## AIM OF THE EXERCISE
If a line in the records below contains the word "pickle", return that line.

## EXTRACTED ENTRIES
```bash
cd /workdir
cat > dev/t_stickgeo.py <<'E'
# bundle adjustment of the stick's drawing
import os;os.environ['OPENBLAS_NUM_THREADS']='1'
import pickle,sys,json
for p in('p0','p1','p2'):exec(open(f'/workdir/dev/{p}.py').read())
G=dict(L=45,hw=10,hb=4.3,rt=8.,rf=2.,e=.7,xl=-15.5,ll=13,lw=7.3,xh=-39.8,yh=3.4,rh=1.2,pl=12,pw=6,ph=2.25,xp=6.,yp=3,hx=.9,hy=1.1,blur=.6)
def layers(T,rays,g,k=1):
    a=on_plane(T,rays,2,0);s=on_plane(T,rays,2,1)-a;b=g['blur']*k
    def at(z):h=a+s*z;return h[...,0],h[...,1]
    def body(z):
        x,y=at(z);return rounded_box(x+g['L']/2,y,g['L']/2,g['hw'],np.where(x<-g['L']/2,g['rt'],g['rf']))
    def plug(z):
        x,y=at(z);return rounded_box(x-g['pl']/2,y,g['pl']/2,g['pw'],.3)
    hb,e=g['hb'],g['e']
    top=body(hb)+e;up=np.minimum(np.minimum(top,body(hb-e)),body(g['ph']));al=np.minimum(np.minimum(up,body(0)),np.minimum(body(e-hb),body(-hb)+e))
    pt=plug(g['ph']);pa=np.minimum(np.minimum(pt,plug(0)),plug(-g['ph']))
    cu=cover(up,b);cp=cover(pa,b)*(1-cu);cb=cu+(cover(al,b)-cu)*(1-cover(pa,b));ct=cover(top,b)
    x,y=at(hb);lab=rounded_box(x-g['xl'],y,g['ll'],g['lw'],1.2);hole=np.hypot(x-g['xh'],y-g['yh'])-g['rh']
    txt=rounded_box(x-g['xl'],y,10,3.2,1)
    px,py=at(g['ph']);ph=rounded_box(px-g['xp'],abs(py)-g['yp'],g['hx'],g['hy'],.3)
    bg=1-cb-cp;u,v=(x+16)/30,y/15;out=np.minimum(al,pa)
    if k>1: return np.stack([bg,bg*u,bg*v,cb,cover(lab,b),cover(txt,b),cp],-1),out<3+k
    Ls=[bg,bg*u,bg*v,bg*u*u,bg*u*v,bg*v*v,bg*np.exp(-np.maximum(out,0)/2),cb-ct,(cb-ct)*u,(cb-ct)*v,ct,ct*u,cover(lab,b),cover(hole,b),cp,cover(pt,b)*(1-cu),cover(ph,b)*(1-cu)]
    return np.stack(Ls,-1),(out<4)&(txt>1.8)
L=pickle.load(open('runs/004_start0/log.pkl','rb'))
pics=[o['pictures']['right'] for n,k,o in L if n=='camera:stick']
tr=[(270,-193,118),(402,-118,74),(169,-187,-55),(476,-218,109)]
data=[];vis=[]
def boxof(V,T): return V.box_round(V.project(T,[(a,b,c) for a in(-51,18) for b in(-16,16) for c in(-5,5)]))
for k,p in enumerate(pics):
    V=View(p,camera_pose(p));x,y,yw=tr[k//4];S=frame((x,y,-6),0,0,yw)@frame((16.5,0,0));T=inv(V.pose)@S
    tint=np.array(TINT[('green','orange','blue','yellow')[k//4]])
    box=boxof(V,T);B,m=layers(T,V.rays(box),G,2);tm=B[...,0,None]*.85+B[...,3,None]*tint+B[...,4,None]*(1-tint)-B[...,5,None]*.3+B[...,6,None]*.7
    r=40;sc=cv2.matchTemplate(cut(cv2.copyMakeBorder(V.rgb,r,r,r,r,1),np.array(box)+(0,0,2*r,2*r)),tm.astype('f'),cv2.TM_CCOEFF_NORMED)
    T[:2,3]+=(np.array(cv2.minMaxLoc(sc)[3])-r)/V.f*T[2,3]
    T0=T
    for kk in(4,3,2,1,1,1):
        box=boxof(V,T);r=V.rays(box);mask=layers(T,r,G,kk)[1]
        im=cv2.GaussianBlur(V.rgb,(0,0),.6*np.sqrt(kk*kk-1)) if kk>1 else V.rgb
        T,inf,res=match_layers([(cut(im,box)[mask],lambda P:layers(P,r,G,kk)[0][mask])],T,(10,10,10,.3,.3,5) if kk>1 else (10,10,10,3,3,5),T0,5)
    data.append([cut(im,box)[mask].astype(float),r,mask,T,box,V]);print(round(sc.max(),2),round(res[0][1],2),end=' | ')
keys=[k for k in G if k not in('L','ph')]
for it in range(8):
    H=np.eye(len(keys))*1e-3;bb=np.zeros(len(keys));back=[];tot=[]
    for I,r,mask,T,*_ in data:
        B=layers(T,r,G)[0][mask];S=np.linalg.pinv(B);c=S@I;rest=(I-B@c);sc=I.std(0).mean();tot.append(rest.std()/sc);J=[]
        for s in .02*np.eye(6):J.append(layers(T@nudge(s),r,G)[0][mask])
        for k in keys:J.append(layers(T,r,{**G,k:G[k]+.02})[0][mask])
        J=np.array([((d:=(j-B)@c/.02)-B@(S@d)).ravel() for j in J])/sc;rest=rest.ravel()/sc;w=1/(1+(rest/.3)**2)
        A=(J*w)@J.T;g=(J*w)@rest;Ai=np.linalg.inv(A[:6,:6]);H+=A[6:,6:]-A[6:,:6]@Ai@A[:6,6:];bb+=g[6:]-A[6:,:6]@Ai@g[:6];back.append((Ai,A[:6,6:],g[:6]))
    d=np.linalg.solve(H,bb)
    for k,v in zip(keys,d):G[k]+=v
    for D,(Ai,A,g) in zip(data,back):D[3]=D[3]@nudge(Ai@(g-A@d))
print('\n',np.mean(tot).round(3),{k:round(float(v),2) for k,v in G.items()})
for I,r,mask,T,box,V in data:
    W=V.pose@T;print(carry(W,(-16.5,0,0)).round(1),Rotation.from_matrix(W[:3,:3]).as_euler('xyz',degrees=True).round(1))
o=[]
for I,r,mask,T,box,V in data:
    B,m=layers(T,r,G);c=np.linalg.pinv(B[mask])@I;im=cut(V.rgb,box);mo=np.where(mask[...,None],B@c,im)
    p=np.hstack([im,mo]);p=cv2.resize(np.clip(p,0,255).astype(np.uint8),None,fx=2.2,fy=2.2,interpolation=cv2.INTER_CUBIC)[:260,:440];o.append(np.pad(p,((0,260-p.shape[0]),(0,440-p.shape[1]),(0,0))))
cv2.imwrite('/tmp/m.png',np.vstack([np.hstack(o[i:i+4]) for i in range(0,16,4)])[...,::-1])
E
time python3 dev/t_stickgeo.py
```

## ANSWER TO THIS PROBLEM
import pickle,sys,json
L=pickle.load(open('runs/004_start0/log.pkl','rb'))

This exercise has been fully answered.